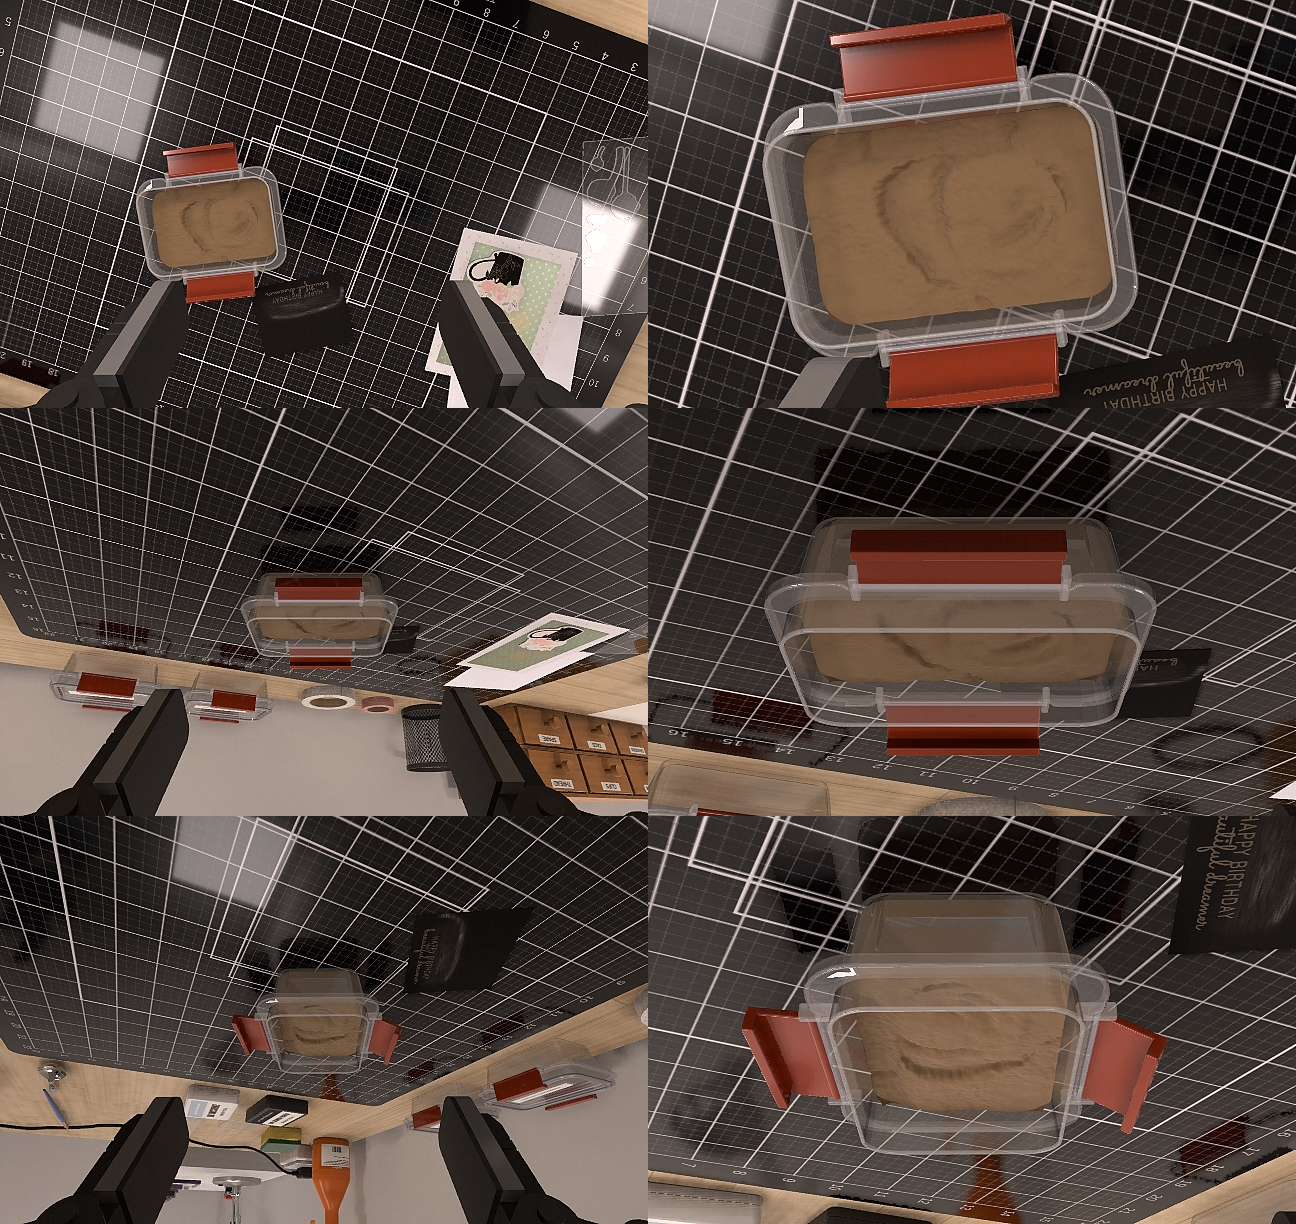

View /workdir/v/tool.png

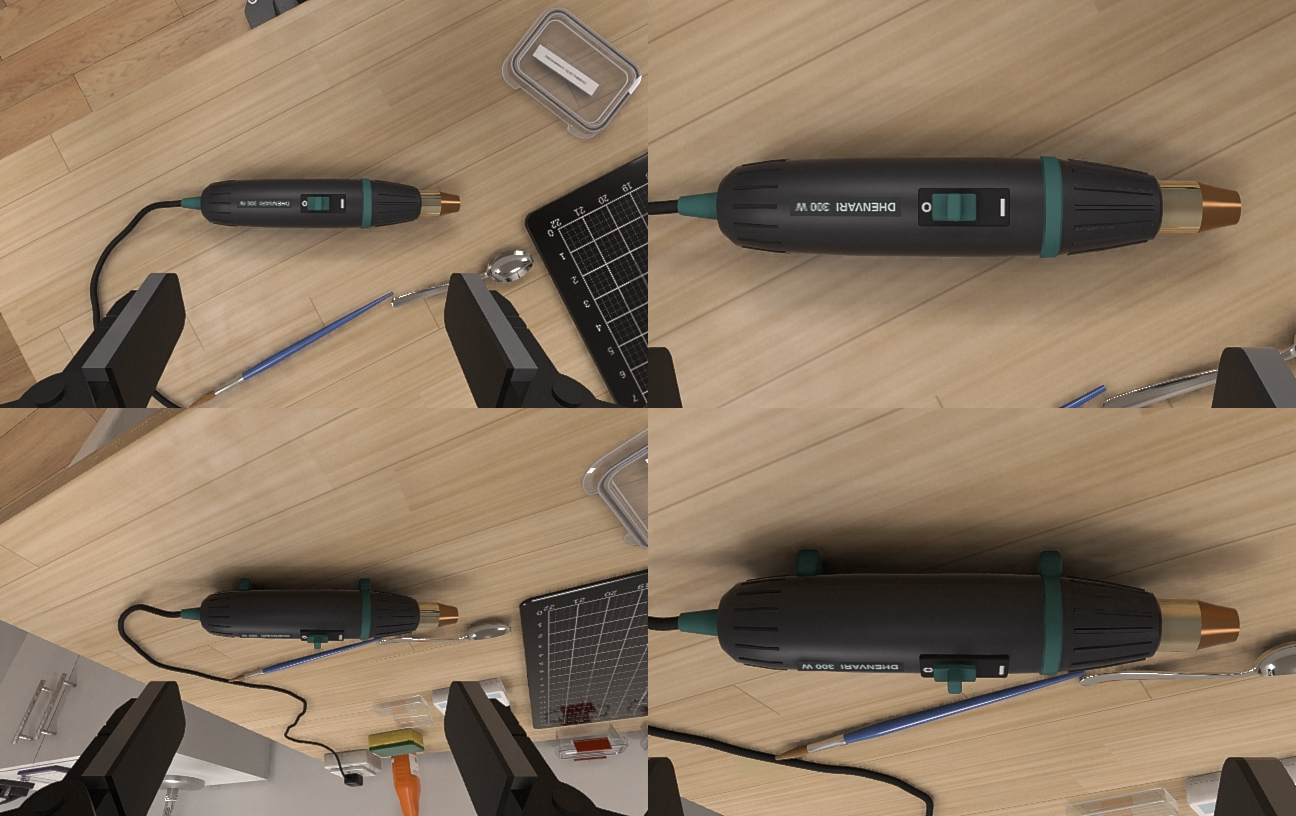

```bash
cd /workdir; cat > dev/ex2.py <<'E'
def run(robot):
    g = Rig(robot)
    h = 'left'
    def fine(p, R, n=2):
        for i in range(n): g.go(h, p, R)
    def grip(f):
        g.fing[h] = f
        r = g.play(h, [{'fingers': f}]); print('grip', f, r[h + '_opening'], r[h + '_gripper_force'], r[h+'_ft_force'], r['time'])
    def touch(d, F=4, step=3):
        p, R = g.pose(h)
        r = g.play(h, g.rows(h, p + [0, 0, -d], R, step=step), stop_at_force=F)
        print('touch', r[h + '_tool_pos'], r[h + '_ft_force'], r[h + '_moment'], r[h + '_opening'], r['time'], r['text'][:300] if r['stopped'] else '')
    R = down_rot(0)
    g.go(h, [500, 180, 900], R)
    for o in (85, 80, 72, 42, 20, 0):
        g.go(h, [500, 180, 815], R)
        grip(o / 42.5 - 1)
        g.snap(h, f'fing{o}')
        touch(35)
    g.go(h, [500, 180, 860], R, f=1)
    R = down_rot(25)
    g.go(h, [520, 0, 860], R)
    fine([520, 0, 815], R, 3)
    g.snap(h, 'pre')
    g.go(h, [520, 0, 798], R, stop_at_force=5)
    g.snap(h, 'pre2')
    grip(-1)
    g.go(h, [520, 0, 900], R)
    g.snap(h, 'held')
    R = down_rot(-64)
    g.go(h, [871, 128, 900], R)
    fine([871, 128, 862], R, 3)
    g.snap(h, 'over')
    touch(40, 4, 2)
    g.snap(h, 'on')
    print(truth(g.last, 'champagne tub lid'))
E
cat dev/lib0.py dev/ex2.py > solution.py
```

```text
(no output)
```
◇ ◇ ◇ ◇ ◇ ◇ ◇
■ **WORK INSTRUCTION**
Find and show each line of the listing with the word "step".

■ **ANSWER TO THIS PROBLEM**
    def touch(d, F=4, step=3):
        r = g.play(h, g.rows(h, p + [0, 0, -d], R, step=step), stop_at_force=F)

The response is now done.